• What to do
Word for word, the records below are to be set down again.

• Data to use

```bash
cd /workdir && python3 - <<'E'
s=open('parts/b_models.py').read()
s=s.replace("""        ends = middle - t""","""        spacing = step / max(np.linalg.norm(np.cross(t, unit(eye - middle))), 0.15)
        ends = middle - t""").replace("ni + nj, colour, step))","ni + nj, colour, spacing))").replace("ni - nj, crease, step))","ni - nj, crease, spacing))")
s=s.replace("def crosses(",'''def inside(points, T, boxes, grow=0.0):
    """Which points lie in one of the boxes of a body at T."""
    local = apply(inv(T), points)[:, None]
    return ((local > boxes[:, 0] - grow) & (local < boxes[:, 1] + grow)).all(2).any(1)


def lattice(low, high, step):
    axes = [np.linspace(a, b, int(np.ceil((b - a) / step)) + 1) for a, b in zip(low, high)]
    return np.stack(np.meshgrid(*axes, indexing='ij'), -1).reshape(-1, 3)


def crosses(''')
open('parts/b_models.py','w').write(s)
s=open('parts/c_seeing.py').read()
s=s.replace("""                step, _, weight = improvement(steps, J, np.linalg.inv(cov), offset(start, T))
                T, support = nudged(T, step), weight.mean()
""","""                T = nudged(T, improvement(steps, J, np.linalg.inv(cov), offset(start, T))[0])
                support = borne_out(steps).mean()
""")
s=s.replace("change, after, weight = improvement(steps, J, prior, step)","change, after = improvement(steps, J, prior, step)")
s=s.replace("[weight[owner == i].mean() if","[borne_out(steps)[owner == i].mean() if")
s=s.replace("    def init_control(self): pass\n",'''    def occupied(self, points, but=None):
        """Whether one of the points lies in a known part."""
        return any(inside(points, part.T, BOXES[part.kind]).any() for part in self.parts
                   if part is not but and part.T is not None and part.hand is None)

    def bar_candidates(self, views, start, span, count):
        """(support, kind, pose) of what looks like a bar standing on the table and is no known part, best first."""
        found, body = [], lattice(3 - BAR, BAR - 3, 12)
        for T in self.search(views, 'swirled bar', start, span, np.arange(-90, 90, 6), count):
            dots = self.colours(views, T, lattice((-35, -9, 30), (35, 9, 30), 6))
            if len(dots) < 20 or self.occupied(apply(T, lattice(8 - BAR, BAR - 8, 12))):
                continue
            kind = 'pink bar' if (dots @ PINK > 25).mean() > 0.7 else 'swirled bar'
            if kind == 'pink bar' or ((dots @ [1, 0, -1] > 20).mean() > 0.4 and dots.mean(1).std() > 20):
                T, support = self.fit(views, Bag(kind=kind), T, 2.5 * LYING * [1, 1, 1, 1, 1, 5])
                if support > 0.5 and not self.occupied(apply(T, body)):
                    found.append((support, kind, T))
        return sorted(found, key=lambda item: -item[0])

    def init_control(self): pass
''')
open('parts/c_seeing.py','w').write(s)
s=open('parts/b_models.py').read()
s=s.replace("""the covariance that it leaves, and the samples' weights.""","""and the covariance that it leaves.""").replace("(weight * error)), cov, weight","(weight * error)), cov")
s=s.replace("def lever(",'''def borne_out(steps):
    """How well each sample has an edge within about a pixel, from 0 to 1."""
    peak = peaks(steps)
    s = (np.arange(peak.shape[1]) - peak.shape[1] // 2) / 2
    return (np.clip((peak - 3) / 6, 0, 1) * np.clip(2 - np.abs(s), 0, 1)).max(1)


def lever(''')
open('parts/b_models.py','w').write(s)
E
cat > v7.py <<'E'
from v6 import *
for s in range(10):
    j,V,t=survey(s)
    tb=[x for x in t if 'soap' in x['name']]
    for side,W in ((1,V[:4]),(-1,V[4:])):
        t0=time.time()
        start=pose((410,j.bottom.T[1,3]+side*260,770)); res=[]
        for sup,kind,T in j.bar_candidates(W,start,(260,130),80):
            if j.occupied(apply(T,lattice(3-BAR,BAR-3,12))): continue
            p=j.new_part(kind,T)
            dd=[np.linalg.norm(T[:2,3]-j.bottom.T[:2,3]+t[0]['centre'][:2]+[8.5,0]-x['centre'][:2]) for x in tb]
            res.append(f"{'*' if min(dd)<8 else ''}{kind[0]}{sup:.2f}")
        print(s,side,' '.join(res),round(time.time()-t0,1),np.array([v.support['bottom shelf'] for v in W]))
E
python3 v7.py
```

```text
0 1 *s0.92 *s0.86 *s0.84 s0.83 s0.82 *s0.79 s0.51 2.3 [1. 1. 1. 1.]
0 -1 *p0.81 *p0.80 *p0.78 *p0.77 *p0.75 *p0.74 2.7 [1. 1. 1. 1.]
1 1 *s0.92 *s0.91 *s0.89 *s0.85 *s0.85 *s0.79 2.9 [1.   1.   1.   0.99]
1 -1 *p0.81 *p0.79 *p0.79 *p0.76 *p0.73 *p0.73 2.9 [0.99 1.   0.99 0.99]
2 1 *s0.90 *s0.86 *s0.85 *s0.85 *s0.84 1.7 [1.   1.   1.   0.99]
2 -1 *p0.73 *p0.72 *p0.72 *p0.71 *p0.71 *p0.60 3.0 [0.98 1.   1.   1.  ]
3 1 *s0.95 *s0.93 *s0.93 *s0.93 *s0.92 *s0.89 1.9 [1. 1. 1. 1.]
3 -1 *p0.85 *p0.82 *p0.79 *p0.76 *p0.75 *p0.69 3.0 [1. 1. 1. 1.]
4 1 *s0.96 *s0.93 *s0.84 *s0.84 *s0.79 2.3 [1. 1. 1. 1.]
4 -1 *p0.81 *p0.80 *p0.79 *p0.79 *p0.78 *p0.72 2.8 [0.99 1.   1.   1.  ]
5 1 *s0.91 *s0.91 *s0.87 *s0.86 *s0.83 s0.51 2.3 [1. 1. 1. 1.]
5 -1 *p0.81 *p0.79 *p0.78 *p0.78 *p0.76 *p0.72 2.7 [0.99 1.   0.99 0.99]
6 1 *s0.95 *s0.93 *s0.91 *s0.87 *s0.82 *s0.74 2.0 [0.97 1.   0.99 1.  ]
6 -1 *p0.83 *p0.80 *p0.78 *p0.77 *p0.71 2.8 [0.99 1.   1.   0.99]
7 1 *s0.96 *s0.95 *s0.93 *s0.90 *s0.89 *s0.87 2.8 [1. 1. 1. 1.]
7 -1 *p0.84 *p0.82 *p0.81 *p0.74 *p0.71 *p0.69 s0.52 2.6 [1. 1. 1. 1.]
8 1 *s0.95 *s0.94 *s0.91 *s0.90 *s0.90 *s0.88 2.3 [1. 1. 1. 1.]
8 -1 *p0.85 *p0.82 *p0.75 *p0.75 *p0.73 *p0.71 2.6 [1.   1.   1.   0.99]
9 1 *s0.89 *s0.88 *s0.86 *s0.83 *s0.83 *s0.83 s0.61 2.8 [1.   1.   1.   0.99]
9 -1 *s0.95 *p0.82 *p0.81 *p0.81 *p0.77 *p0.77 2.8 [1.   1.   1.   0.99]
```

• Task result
```bash
cd /workdir && python3 - <<'E'
s=open('parts/b_models.py').read()
s=s.replace("""        ends = middle - t""","""        spacing = step / max(np.linalg.norm(np.cross(t, unit(eye - middle))), 0.15)
        ends = middle - t""").replace("ni + nj, colour, step))","ni + nj, colour, spacing))").replace("ni - nj, crease, step))","ni - nj, crease, spacing))")
s=s.replace("def crosses(",'''def inside(points, T, boxes, grow=0.0):
    """Which points lie in one of the boxes of a body at T."""
    local = apply(inv(T), points)[:, None]
    return ((local > boxes[:, 0] - grow) & (local < boxes[:, 1] + grow)).all(2).any(1)


def lattice(low, high, step):
    axes = [np.linspace(a, b, int(np.ceil((b - a) / step)) + 1) for a, b in zip(low, high)]
    return np.stack(np.meshgrid(*axes, indexing='ij'), -1).reshape(-1, 3)


def crosses(''')
open('parts/b_models.py','w').write(s)
s=open('parts/c_seeing.py').read()
s=s.replace("""                step, _, weight = improvement(steps, J, np.linalg.inv(cov), offset(start, T))
                T, support = nudged(T, step), weight.mean()
""","""                T = nudged(T, improvement(steps, J, np.linalg.inv(cov), offset(start, T))[0])
                support = borne_out(steps).mean()
""")
s=s.replace("change, after, weight = improvement(steps, J, prior, step)","change, after = improvement(steps, J, prior, step)")
s=s.replace("[weight[owner == i].mean() if","[borne_out(steps)[owner == i].mean() if")
s=s.replace("    def init_control(self): pass\n",'''    def occupied(self, points, but=None):
        """Whether one of the points lies in a known part."""
        return any(inside(points, part.T, BOXES[part.kind]).any() for part in self.parts
                   if part is not but and part.T is not None and part.hand is None)

    def bar_candidates(self, views, start, span, count):
        """(support, kind, pose) of what looks like a bar standing on the table and is no known part, best first."""
        found, body = [], lattice(3 - BAR, BAR - 3, 12)
        for T in self.search(views, 'swirled bar', start, span, np.arange(-90, 90, 6), count):
            dots = self.colours(views, T, lattice((-35, -9, 30), (35, 9, 30), 6))
            if len(dots) < 20 or self.occupied(apply(T, lattice(8 - BAR, BAR - 8, 12))):
                continue
            kind = 'pink bar' if (dots @ PINK > 25).mean() > 0.7 else 'swirled bar'
            if kind == 'pink bar' or ((dots @ [1, 0, -1] > 20).mean() > 0.4 and dots.mean(1).std() > 20):
                T, support = self.fit(views, Bag(kind=kind), T, 2.5 * LYING * [1, 1, 1, 1, 1, 5])
                if support > 0.5 and not self.occupied(apply(T, body)):
                    found.append((support, kind, T))
        return sorted(found, key=lambda item: -item[0])

    def init_control(self): pass
''')
open('parts/c_seeing.py','w').write(s)
s=open('parts/b_models.py').read()
s=s.replace("""the covariance that it leaves, and the samples' weights.""","""and the covariance that it leaves.""").replace("(weight * error)), cov, weight","(weight * error)), cov")
s=s.replace("def lever(",'''def borne_out(steps):
    """How well each sample has an edge within about a pixel, from 0 to 1."""
    peak = peaks(steps)
    s = (np.arange(peak.shape[1]) - peak.shape[1] // 2) / 2
    return (np.clip((peak - 3) / 6, 0, 1) * np.clip(2 - np.abs(s), 0, 1)).max(1)


def lever(''')
open('parts/b_models.py','w').write(s)
E
cat > v7.py <<'E'
from v6 import *
for s in range(10):
    j,V,t=survey(s)
    tb=[x for x in t if 'soap' in x['name']]
    for side,W in ((1,V[:4]),(-1,V[4:])):
        t0=time.time()
        start=pose((410,j.bottom.T[1,3]+side*260,770)); res=[]
        for sup,kind,T in j.bar_candidates(W,start,(260,130),80):
            if j.occupied(apply(T,lattice(3-BAR,BAR-3,12))): continue
            p=j.new_part(kind,T)
            dd=[np.linalg.norm(T[:2,3]-j.bottom.T[:2,3]+t[0]['centre'][:2]+[8.5,0]-x['centre'][:2]) for x in tb]
            res.append(f"{'*' if min(dd)<8 else ''}{kind[0]}{sup:.2f}")
        print(s,side,' '.join(res),round(time.time()-t0,1),np.array([v.support['bottom shelf'] for v in W]))
E
python3 v7.py
```

```text
0 1 *s0.92 *s0.86 *s0.84 s0.83 s0.82 *s0.79 s0.51 2.3 [1. 1. 1. 1.]
0 -1 *p0.81 *p0.80 *p0.78 *p0.77 *p0.75 *p0.74 2.7 [1. 1. 1. 1.]
1 1 *s0.92 *s0.91 *s0.89 *s0.85 *s0.85 *s0.79 2.9 [1.   1.   1.   0.99]
1 -1 *p0.81 *p0.79 *p0.79 *p0.76 *p0.73 *p0.73 2.9 [0.99 1.   0.99 0.99]
2 1 *s0.90 *s0.86 *s0.85 *s0.85 *s0.84 1.7 [1.   1.   1.   0.99]
2 -1 *p0.73 *p0.72 *p0.72 *p0.71 *p0.71 *p0.60 3.0 [0.98 1.   1.   1.  ]
3 1 *s0.95 *s0.93 *s0.93 *s0.93 *s0.92 *s0.89 1.9 [1. 1. 1. 1.]
3 -1 *p0.85 *p0.82 *p0.79 *p0.76 *p0.75 *p0.69 3.0 [1. 1. 1. 1.]
4 1 *s0.96 *s0.93 *s0.84 *s0.84 *s0.79 2.3 [1. 1. 1. 1.]
4 -1 *p0.81 *p0.80 *p0.79 *p0.79 *p0.78 *p0.72 2.8 [0.99 1.   1.   1.  ]
5 1 *s0.91 *s0.91 *s0.87 *s0.86 *s0.83 s0.51 2.3 [1. 1. 1. 1.]
5 -1 *p0.81 *p0.79 *p0.78 *p0.78 *p0.76 *p0.72 2.7 [0.99 1.   0.99 0.99]
6 1 *s0.95 *s0.93 *s0.91 *s0.87 *s0.82 *s0.74 2.0 [0.97 1.   0.99 1.  ]
6 -1 *p0.83 *p0.80 *p0.78 *p0.77 *p0.71 2.8 [0.99 1.   1.   0.99]
7 1 *s0.96 *s0.95 *s0.93 *s0.90 *s0.89 *s0.87 2.8 [1. 1. 1. 1.]
7 -1 *p0.84 *p0.82 *p0.81 *p0.74 *p0.71 *p0.69 s0.52 2.6 [1. 1. 1. 1.]
8 1 *s0.95 *s0.94 *s0.91 *s0.90 *s0.90 *s0.88 2.3 [1. 1. 1. 1.]
8 -1 *p0.85 *p0.82 *p0.75 *p0.75 *p0.73 *p0.71 2.6 [1.   1.   1.   0.99]
9 1 *s0.89 *s0.88 *s0.86 *s0.83 *s0.83 *s0.83 s0.61 2.8 [1.   1.   1.   0.99]
9 -1 *s0.95 *p0.82 *p0.81 *p0.81 *p0.77 *p0.77 2.8 [1.   1.   1.   0.99]
```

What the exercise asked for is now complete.